Surrounded by obvious risks like exposed waste and landslides, the crude latrine went largely ignored. Yosilí and her siblings even played around the latrine’s barrel seat while their mother, Albertina, sold tortillas in the city during the day and their father, Bonifacio, worked long hours as a janitor.

Leaving Yosilí to care for her younger siblings for eight hours most days, neither parent was around when she fell into the rank pit.

While playing with her toddler sister, Dulce, Yosilí lost her balance and fell backward through the barrel. “Though the water [sic] only reached my knees, I was scared because I thought I was going to drown. Little by little, I was caving in and started to shout,” she clearly recalls.

Yosilí’s 6-year-old brother, William, overheard her muffled cries for help and came to the rescue. Anchoring a rope to a nearby post, he extended the line to his sister, but the post snapped and Yosilí remained trapped for a half hour.

“I thought I was going to die and that I would never see my mom and siblings again,” recounted Yosilí.

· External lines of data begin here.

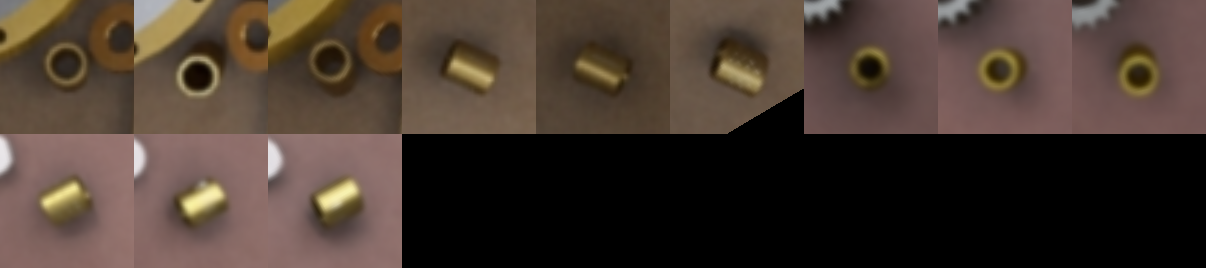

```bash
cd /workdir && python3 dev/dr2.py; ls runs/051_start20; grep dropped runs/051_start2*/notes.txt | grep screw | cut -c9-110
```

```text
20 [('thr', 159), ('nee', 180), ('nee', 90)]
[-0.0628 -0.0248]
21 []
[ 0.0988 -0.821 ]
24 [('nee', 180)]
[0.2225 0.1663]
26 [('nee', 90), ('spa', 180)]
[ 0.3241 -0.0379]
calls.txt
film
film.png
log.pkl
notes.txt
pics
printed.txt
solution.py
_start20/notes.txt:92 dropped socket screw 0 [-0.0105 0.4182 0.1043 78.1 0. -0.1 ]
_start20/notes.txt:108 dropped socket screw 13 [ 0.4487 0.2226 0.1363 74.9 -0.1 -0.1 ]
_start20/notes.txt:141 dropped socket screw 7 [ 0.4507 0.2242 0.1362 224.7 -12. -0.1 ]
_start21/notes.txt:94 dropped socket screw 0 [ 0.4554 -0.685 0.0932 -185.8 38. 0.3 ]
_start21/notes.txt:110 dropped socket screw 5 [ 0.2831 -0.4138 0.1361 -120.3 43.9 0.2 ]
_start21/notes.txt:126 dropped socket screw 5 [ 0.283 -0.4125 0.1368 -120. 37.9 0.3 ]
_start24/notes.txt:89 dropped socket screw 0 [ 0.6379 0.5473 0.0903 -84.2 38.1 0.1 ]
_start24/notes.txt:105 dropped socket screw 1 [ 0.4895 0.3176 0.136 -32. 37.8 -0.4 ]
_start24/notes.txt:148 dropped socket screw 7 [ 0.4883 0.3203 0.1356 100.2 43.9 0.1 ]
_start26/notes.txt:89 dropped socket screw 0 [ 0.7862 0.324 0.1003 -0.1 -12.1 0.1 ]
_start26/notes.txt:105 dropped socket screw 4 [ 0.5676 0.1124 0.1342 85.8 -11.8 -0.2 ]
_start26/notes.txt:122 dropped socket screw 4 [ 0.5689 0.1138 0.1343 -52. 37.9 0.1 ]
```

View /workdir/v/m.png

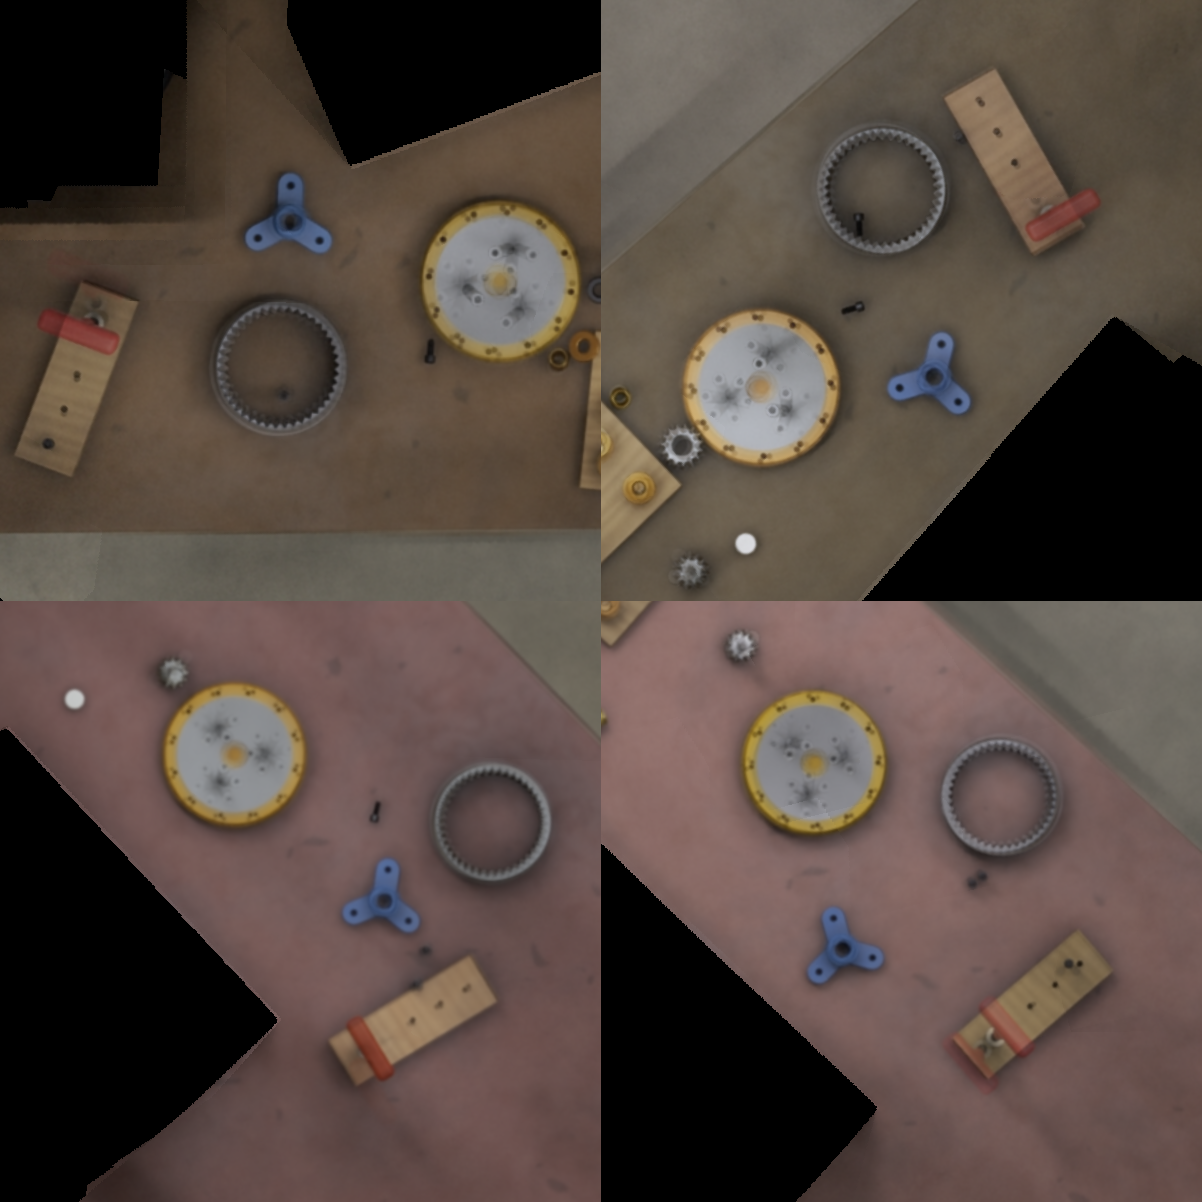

William eventually secured the rope to a tree and told his sister to tie the other end around her waist before pulling her to safety.

Covering Ground

Accidents like Yosilí’s were fairly common in El Limón before the community began installing a central sewer system this past year. Even William had fallen into the pit after a rotten scrap of wood his parents placed over the opening broke underneath him.

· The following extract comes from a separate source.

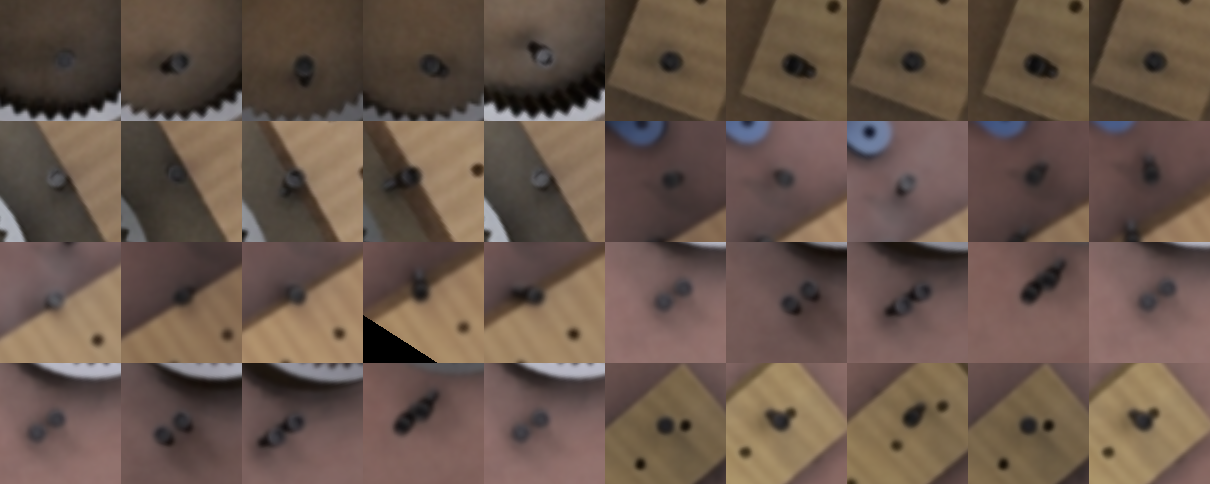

Families who could afford the $127 cost of connection and materials were quick to build safer, more sanitary latrines. However, desperately poor families like Yosilí’s could never hope to cover costs almost twice their average monthly income.

All too familiar with the dangerous health risks Yosilí and her family faced due to their poor sanitary facilities, Children International’s field project in Guatemala City covered the costs to build a safer bathroom for the family.

Complete with a flushing toilet, the enclosed cinder-block addition protects the children and their parents from bad weather while providing greater privacy.

Yosilí and her siblings now play in their yard without fear. Safely separated from infiltrating parasites and deadly diseases, they have a better chance of growing healthier and avoiding the traps of poverty.